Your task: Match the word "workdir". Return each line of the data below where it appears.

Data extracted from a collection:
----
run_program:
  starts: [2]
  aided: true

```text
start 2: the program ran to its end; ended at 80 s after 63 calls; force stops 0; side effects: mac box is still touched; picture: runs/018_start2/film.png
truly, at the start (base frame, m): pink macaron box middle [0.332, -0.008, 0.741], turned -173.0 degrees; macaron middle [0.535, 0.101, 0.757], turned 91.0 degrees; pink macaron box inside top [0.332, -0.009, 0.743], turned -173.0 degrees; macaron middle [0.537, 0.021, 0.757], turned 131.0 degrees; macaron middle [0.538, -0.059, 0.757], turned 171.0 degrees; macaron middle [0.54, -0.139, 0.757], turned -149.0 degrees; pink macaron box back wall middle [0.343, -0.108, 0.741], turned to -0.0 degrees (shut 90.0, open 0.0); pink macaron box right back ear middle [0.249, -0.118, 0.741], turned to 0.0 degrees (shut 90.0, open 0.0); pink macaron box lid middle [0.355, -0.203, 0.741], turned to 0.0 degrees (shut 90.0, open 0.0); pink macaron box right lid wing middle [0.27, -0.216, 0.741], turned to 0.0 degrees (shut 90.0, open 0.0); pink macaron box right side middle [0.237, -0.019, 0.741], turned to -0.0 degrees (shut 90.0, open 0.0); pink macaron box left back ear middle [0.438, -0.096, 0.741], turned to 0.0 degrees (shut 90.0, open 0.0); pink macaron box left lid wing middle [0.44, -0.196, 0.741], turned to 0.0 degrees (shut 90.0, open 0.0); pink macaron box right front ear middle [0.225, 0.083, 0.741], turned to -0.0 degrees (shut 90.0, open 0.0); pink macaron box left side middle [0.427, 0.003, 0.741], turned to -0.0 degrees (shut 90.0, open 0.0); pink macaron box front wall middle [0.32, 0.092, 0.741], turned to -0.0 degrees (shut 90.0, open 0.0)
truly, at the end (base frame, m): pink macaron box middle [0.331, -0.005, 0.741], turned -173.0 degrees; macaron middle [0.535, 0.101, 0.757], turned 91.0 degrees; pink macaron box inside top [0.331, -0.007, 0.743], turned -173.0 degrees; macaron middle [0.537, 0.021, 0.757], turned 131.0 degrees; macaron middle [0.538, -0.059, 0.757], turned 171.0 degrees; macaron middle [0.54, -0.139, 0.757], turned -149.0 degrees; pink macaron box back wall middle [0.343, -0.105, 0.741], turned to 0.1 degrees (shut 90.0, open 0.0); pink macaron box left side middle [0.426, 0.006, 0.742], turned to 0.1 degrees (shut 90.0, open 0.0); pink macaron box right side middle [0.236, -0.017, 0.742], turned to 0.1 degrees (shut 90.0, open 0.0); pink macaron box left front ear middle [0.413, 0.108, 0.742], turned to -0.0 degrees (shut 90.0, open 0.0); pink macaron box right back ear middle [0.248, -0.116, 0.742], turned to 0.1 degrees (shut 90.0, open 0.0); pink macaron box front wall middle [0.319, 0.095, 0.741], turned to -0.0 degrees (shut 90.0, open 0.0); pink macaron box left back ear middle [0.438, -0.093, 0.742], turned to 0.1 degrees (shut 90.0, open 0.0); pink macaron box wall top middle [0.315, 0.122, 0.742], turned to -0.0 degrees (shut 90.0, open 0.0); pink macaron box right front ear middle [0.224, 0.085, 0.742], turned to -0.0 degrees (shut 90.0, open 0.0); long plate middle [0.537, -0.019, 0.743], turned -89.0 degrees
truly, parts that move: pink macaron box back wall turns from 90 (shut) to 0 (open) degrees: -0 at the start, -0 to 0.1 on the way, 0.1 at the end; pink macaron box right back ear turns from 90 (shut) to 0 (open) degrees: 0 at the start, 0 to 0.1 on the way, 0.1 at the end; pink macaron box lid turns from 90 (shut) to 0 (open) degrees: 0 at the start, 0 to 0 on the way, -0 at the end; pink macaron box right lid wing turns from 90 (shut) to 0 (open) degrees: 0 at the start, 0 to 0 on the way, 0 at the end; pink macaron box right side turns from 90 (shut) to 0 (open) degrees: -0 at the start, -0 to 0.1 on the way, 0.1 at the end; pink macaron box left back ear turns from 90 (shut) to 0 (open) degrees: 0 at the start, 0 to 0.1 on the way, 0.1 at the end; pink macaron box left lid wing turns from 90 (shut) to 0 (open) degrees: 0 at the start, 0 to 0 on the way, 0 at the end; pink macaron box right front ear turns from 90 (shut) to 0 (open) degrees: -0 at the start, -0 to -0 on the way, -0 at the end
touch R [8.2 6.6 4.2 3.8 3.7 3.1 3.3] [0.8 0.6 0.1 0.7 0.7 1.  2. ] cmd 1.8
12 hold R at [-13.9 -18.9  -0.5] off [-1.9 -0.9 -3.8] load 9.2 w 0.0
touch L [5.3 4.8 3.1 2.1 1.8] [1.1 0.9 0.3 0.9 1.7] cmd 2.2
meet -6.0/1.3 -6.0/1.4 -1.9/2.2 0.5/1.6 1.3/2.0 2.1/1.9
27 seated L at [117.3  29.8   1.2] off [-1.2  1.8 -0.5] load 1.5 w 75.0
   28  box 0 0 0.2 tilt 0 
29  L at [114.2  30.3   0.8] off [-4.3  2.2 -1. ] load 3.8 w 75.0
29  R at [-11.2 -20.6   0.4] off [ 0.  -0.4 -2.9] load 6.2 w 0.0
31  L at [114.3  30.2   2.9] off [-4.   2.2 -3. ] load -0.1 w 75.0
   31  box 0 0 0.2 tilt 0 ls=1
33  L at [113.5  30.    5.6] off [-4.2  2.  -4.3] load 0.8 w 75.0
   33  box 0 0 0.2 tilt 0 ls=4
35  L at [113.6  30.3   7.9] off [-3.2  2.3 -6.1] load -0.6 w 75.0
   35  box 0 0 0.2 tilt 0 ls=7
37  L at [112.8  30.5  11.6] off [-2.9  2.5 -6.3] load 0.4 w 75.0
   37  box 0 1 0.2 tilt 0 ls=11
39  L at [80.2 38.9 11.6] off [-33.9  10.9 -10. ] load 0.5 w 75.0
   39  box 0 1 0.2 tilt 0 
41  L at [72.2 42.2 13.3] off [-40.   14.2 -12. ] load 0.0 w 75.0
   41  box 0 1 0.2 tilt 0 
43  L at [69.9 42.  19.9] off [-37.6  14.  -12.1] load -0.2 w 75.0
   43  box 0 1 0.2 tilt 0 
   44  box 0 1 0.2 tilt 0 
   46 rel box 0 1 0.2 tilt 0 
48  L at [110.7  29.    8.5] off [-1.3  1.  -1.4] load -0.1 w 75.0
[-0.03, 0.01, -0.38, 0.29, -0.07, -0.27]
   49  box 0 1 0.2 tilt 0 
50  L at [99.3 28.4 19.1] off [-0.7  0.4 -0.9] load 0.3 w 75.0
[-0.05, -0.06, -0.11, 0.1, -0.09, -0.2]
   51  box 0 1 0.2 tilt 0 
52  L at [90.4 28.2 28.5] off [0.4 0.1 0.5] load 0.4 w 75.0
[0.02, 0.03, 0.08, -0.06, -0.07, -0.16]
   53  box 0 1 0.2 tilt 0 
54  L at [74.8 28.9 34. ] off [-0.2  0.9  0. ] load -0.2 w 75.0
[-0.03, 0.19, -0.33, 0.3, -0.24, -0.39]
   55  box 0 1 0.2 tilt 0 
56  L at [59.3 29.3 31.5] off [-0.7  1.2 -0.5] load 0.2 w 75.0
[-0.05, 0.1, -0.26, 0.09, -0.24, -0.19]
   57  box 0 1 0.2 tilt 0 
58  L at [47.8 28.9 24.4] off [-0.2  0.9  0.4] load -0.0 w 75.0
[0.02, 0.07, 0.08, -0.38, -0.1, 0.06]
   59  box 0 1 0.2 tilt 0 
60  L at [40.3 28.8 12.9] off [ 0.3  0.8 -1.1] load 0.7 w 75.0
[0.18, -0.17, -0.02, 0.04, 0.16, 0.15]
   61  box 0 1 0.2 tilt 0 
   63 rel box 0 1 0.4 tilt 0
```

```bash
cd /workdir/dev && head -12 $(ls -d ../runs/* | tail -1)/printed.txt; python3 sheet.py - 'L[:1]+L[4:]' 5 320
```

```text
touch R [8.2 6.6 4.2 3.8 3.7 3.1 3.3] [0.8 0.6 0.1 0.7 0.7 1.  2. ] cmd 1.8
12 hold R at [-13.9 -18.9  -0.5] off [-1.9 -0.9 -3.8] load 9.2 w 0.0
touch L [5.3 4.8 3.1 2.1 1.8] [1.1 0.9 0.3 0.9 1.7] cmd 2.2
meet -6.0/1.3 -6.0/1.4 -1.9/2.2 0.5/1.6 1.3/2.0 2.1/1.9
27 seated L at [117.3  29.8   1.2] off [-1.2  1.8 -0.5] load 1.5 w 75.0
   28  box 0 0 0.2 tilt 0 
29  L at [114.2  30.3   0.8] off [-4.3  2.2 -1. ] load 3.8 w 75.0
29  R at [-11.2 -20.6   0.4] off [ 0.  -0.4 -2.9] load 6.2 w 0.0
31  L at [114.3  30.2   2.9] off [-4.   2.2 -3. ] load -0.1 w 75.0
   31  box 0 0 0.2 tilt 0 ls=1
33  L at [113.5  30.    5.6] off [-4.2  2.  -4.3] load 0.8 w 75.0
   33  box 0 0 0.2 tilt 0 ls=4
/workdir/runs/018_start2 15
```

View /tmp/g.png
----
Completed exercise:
cd /workdir/dev && head -12 $(ls -d ../runs/* | tail -1)/printed.txt; python3 sheet.py - 'L[:1]+L[4:]' 5 320
/workdir/runs/018_start2 15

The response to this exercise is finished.